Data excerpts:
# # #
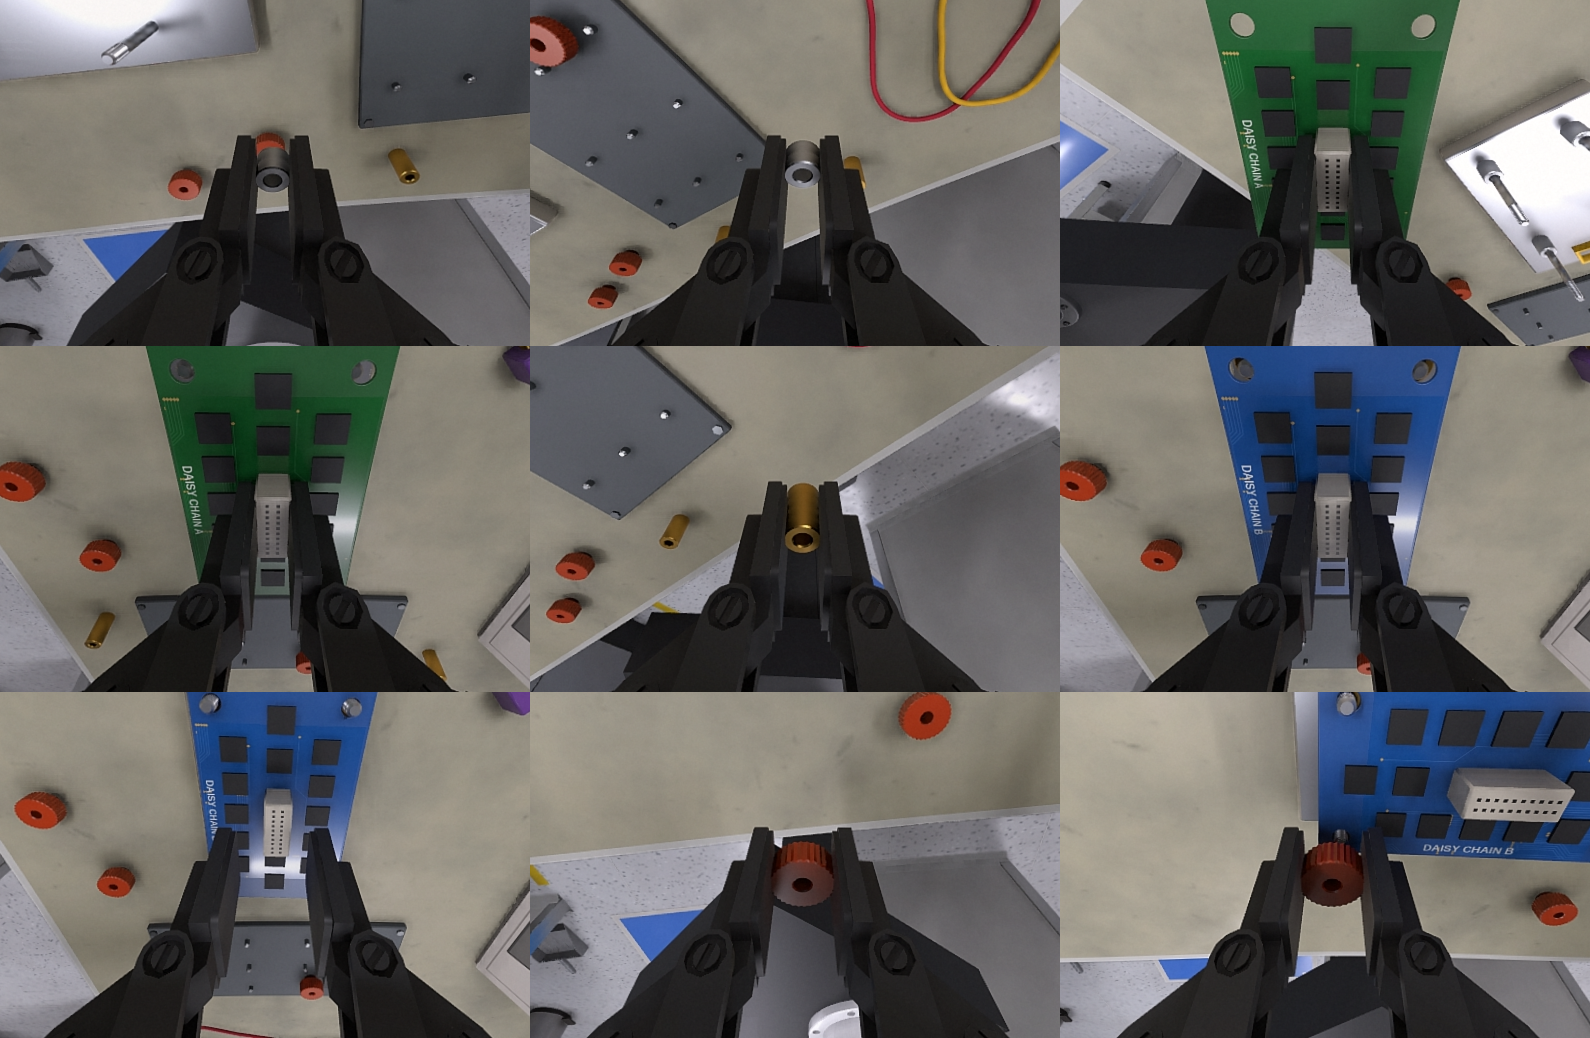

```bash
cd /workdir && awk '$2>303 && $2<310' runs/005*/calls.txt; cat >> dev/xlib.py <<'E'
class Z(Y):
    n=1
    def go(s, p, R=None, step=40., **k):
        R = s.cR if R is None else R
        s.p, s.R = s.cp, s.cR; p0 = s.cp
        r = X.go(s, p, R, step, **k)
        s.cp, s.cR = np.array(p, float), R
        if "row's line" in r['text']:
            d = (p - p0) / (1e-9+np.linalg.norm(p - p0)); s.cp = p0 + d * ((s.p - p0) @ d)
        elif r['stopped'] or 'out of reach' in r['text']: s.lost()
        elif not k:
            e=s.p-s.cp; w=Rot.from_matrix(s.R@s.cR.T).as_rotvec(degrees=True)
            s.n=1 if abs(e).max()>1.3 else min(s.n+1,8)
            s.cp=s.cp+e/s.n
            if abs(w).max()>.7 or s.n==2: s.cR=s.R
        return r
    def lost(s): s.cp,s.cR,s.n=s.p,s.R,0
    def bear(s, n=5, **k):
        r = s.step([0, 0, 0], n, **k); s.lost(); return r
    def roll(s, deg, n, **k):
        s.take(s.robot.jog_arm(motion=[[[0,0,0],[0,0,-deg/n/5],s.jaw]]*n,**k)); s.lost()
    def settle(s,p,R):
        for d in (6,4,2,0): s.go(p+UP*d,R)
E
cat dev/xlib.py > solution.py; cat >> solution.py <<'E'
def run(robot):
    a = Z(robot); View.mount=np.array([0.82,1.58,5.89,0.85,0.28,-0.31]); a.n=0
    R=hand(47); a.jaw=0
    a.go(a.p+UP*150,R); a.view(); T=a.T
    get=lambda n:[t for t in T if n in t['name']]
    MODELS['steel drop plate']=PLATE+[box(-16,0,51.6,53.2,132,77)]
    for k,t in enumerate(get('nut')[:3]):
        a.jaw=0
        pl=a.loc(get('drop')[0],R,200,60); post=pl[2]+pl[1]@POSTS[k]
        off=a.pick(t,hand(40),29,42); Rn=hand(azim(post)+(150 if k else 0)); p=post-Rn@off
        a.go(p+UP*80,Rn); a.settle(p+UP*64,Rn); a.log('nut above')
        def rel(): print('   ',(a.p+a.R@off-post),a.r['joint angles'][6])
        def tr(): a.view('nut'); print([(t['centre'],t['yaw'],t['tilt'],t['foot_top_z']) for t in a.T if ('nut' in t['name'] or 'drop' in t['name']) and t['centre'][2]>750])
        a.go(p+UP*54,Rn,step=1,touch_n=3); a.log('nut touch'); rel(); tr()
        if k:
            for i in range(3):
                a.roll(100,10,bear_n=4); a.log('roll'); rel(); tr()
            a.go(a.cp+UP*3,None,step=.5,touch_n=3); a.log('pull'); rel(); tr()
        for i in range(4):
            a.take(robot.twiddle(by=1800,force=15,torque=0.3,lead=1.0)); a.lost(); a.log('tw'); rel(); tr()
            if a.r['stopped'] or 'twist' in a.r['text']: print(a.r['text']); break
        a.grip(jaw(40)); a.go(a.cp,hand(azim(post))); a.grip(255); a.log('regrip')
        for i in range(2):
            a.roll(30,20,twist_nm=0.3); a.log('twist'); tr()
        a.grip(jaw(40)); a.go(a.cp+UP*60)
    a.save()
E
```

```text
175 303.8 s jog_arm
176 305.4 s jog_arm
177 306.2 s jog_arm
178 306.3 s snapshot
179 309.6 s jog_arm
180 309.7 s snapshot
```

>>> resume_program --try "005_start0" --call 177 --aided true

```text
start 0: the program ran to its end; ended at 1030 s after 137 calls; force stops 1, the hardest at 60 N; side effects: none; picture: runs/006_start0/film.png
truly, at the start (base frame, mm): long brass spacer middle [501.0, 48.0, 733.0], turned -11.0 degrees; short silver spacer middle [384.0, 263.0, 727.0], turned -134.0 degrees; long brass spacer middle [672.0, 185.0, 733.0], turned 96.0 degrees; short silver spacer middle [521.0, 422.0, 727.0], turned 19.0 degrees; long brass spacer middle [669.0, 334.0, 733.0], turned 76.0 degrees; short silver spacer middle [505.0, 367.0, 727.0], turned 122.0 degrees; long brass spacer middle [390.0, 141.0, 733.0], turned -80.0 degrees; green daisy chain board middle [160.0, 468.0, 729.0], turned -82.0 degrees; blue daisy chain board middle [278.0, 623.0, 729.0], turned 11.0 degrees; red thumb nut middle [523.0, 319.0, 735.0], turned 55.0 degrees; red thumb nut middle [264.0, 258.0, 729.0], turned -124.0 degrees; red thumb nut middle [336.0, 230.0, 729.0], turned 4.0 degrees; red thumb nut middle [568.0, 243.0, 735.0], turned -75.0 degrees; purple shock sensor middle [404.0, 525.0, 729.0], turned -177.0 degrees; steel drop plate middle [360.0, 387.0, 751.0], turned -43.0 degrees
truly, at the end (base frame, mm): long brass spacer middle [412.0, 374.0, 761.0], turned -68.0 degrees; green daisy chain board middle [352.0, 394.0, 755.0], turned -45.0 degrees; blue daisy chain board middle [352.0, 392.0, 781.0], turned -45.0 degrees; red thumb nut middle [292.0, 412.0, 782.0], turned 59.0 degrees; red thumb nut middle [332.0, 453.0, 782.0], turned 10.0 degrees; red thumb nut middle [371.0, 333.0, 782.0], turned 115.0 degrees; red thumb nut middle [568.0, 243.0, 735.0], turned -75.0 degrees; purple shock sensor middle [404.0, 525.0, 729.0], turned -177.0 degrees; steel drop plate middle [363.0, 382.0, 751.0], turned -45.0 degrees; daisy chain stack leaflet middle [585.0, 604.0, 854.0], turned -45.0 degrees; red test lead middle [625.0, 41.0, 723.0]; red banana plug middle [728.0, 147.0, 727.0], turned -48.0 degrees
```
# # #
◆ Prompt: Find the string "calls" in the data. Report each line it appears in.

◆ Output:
cd /workdir && awk '$2>303 && $2<310' runs/005*/calls.txt; cat >> dev/xlib.py <<'E'
start 0: the program ran to its end; ended at 1030 s after 137 calls; force stops 1, the hardest at 60 N; side effects: none; picture: runs/006_start0/film.png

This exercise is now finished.